The US Senate has allowed the spectrum auction authority of the Federal Communications Commission (FCC) to lapse for the first time ever.

A bill that would have extended the regulator’s spectrum authority to 19 May was passed by the lower house, but objections in the Senate (upper house) delayed the legislation, leading to the lapse.

US Senate
– Getty Images

For operators, it means that the agency is currently unable to auction more spectrum for 5G networks.

It follows the decision of President Joe Biden's Democratic nominee to the FCC, Gigi Sohn, to withdraw from contention to become the FCC's fifth commissioner, pulling out of the race 16 months after being nominated.

This has left the agency deadlocked with two Republicans and two Democrats, potentially contributing to the spectrum lapse.

Last Friday (March 10), Cathy McMorris Rodgers, chair of the House Energy and Commerce Committee, informed the Communication and Technology subcommittee hearing of the lapse.

"On 27 February the House passed my bipartisan legislation with Ranking Member Pallone to extend the FCC’s authority to issue spectrum licenses until 19 May," said McMorris Rodgers. "This would have given Congress enough time to come to an agreement on a more comprehensive package addressing many issues in the communications and technology space. For reasons unknown to me, certain senators decided to risk US wireless leadership over a date change."

Unsurprisingly, the FCC has given its thoughts with Chairwoman Jessica Rosenworcel seeking a swift resolution.

"For three decades, the Federal Communications Commission’s authority to auction the nation’s airwaves has been an indispensable tool for harnessing the promise of new wireless technologies while also spurring economic growth, creating jobs, and strengthening our national security and global leadership.

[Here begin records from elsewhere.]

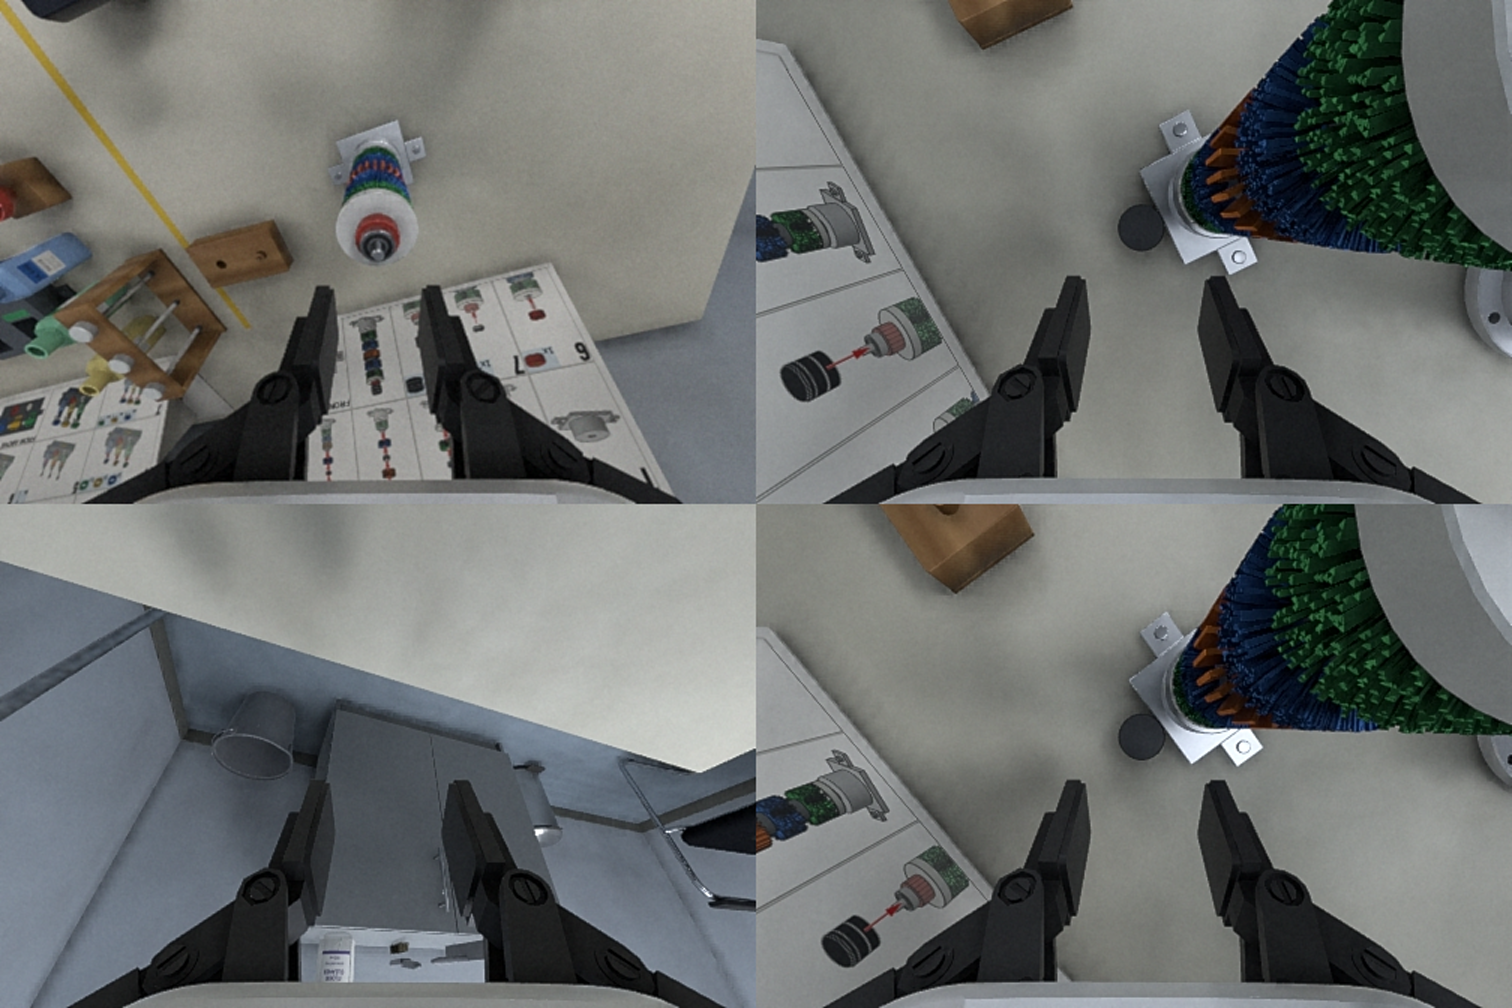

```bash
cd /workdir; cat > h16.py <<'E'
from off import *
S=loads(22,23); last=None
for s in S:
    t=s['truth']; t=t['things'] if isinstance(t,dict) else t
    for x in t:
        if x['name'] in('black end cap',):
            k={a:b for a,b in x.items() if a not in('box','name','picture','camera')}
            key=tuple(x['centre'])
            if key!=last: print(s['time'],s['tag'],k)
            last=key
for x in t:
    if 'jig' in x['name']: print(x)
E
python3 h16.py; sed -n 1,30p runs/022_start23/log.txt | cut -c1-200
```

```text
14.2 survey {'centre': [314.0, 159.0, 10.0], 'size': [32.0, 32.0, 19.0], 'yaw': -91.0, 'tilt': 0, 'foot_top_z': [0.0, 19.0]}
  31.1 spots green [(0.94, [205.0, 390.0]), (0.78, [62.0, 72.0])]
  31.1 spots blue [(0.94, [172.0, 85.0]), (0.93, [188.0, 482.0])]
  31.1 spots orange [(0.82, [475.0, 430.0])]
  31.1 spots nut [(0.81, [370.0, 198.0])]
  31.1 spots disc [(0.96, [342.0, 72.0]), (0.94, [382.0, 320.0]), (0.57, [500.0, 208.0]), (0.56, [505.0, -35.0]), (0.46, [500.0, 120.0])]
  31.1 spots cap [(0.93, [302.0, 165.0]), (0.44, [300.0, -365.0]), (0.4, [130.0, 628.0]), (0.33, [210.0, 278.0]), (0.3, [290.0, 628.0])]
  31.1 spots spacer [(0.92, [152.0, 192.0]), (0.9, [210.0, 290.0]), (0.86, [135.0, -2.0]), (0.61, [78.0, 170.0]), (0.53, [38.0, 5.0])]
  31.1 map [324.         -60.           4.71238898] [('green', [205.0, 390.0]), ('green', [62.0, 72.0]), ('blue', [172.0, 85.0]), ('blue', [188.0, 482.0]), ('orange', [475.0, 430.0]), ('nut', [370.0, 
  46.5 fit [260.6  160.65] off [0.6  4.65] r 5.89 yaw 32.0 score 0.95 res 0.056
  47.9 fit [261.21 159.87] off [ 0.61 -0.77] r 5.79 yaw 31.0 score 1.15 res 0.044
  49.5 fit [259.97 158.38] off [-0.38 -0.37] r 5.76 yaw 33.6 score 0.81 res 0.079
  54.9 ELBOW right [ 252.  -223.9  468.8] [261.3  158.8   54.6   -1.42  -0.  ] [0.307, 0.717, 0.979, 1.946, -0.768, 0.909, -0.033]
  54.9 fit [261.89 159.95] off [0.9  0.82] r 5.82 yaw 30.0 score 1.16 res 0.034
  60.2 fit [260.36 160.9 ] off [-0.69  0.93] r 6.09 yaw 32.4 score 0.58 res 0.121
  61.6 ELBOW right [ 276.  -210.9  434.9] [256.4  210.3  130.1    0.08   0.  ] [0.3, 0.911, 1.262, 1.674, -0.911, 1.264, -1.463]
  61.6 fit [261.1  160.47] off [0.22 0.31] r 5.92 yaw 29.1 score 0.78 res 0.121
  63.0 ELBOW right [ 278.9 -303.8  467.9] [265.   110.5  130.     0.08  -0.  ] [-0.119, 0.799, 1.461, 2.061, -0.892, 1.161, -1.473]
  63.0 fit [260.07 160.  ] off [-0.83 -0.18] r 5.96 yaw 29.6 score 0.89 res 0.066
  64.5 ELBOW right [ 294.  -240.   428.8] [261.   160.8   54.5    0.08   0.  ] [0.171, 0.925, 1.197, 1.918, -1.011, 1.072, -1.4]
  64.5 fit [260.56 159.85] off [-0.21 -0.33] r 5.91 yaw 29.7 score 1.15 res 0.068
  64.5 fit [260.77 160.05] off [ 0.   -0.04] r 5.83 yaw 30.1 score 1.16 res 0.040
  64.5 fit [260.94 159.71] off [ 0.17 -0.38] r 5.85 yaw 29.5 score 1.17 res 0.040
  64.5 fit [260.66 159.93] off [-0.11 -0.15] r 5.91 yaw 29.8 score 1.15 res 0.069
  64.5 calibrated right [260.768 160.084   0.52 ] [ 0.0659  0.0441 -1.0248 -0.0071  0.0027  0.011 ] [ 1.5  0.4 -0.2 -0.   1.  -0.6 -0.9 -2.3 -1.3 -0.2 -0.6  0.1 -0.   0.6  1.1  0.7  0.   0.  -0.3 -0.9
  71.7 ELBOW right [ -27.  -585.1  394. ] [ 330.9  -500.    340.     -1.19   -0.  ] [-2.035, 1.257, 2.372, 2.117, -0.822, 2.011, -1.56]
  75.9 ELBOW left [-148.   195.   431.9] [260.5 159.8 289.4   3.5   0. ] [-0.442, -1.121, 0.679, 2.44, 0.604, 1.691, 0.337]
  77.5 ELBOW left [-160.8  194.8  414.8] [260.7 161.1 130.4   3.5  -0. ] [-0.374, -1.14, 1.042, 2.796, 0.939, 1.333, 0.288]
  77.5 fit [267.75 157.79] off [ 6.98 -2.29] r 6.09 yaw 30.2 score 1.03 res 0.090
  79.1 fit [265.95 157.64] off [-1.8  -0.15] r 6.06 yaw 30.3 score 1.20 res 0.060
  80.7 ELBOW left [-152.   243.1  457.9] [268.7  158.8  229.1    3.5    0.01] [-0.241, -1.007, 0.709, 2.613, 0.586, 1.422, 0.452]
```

Time and time again our auctions have proven to be an enormous engine for market innovation and the flourishing Internet ecosystem, and for expanding the reach of next-generation connectivity to everyone, everywhere."

Rosenworcel notes that the FCC has held 100 auctions and raised more than $233 billion in revenue.

“It is my hope that the FCC’s auction authority is restored quickly so that this important program is once again able to produce results for consumers and the economy," she added.

Since 1994, the US has conducted competitive auctions through the FCC, as opposed to assigning spectrum through comparative hearings under which the specific merits of each applicant are litigated.

This initial authority for the FCC was set to expire on September 30, 1998, but was extended by Congress, and has been several times since. The most recent long-term extension was granted as part of the Middle Class Tax Relief and Job Creation Act of 2012, and expired on September 30, 2022.

However, since then, President Biden has temporarily extended the legislation an additional four times, with the latest extension signed on December 30, 2022, lasting through to March 9, 2023.

The lack of an extension could cause uncertainty within the industry as the FCC will no longer be able to auction spectrum licenses for particular bands.